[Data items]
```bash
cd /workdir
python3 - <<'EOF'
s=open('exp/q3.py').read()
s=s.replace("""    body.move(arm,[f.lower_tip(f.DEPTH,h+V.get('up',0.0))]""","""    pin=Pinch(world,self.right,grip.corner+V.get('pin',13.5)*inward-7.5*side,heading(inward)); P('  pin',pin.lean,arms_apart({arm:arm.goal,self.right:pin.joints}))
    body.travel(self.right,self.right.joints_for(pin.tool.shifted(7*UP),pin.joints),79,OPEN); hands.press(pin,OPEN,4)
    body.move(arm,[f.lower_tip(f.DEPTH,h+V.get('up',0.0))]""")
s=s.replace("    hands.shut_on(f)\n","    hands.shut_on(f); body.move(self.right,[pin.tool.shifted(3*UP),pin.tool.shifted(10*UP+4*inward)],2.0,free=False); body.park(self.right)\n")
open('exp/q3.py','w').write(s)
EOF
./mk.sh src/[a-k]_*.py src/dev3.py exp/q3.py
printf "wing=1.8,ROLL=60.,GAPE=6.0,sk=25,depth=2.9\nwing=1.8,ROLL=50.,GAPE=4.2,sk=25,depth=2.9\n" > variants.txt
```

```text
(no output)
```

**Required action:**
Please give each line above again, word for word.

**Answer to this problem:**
```bash
cd /workdir
python3 - <<'EOF'
s=open('exp/q3.py').read()
s=s.replace("""    body.move(arm,[f.lower_tip(f.DEPTH,h+V.get('up',0.0))]""","""    pin=Pinch(world,self.right,grip.corner+V.get('pin',13.5)*inward-7.5*side,heading(inward)); P('  pin',pin.lean,arms_apart({arm:arm.goal,self.right:pin.joints}))
    body.travel(self.right,self.right.joints_for(pin.tool.shifted(7*UP),pin.joints),79,OPEN); hands.press(pin,OPEN,4)
    body.move(arm,[f.lower_tip(f.DEPTH,h+V.get('up',0.0))]""")
s=s.replace("    hands.shut_on(f)\n","    hands.shut_on(f); body.move(self.right,[pin.tool.shifted(3*UP),pin.tool.shifted(10*UP+4*inward)],2.0,free=False); body.park(self.right)\n")
open('exp/q3.py','w').write(s)
EOF
./mk.sh src/[a-k]_*.py src/dev3.py exp/q3.py
printf "wing=1.8,ROLL=60.,GAPE=6.0,sk=25,depth=2.9\nwing=1.8,ROLL=50.,GAPE=4.2,sk=25,depth=2.9\n" > variants.txt
```

```text
(no output)
```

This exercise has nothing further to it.